2. Lu QB, Zhang ХА, Wo Y et al. Circulation of Coxsackievirus A10 and A6 in hand-foot-mouth disease in China, 2009-2011. PLoS One. 2012; 7(12):e52073.

3. Nix WA, Oberste MS, Pallansch MA. Sensitive, seminested PCR amplification of VP1 sequences for direct identification of all enterovirus serotypes from original clinical specimens. J Clin Microbiol. 2006; 44(8):2698-704.

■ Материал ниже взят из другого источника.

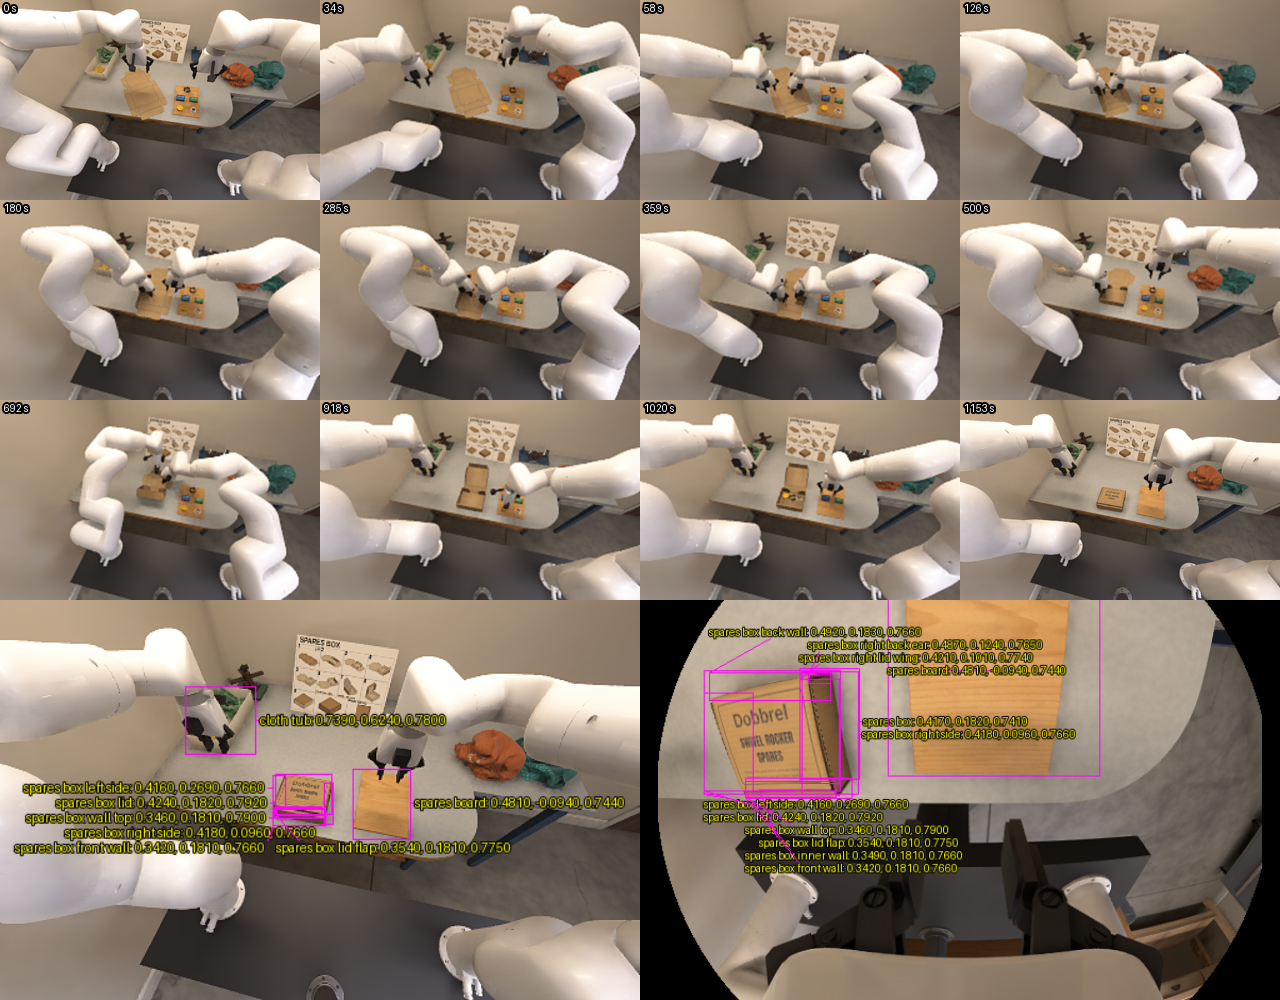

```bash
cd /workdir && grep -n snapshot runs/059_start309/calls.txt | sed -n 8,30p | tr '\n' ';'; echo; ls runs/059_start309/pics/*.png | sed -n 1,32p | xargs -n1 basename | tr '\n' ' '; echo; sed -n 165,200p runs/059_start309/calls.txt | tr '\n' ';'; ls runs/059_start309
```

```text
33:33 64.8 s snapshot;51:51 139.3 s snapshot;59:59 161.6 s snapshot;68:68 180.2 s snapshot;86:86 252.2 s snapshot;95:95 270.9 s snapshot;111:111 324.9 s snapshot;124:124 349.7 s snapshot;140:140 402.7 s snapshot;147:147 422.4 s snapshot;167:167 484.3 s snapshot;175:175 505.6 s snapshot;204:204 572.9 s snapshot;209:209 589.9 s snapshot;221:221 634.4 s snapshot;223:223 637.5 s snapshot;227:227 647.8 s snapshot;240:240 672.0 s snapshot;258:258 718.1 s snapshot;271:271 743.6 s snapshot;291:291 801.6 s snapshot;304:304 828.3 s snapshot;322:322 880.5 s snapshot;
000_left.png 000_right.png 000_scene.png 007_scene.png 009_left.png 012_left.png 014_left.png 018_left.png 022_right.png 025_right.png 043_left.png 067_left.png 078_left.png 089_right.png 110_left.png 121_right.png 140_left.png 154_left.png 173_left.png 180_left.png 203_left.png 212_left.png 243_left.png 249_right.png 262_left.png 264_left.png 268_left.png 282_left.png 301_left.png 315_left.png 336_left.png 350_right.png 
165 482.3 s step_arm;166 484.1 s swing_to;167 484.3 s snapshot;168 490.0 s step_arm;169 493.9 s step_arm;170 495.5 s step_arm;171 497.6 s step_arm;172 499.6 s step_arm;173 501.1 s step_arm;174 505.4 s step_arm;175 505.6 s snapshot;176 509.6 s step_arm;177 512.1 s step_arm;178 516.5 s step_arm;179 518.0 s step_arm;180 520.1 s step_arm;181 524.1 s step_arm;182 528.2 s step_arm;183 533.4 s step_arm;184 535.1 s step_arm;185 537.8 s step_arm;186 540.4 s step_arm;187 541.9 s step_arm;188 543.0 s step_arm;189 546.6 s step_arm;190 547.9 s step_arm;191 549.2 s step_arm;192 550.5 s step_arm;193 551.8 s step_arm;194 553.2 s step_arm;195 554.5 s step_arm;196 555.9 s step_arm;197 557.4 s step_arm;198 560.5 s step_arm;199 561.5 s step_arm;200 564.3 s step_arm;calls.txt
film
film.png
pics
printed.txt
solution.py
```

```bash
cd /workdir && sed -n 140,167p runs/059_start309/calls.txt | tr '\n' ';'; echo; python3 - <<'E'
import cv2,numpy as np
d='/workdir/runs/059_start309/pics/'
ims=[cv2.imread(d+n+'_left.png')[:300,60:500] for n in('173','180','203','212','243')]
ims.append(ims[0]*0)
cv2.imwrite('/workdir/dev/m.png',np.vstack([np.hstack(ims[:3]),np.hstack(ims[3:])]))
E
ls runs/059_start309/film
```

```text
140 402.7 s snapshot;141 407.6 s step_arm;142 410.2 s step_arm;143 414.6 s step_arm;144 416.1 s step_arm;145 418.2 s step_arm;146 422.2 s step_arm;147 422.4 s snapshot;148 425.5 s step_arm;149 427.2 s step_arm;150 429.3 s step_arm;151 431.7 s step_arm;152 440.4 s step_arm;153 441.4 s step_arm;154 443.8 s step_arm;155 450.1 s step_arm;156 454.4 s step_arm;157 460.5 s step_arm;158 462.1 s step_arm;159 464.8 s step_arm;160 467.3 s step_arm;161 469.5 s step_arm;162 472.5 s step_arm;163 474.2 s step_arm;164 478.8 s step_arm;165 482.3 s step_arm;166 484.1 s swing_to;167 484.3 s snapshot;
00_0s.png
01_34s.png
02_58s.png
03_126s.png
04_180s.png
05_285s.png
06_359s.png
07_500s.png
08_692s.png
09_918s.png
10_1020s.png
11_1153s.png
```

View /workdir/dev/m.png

4. Nasri D, Bouslama L, Omar S, et al. Typing of human enterovirus by partial sequencing of VP2. J Clin Microbiol. 2007; 45(8): 2370-2379.

Приложение

Перечень последовательностей к заявке на изобретение

№ 2020130428 от 15.09.2020 г.

SEQ ID NO 1: gcaaggatac tgatgaagtg ac

SEQ ID NO 2: gttgctgttt gccattgaaa ggc

SEQ ID NO 3: cgtccgtaca tgctgcaa

SEQ ID NO 4: gcccaaattt acccatatta gc

Набор синтетических олигонуклеотидных праймеров для получения полной нуклеотидной последовательности гена VP1 энтеровируса Коксаки А10, содержащий две пары олигонуклеотидов, специфичных к последовательности гена VP1 энтеровируса Коксаки А10, обладающих активностью в полимеразной цепной реакции, имеющих следующую структуру:

1) Прямой: 5' GCAAGGATACTGATGAAGTGAC 3'

Обратный: 5' GTTGCTGTTTGCCATTGAAAGGC 3';

2) Прямой: 5' CGTCCGTACATGCTGCAA 3'

Обратный: 5' GCCCAAATTTACCCATATTAGC 3'.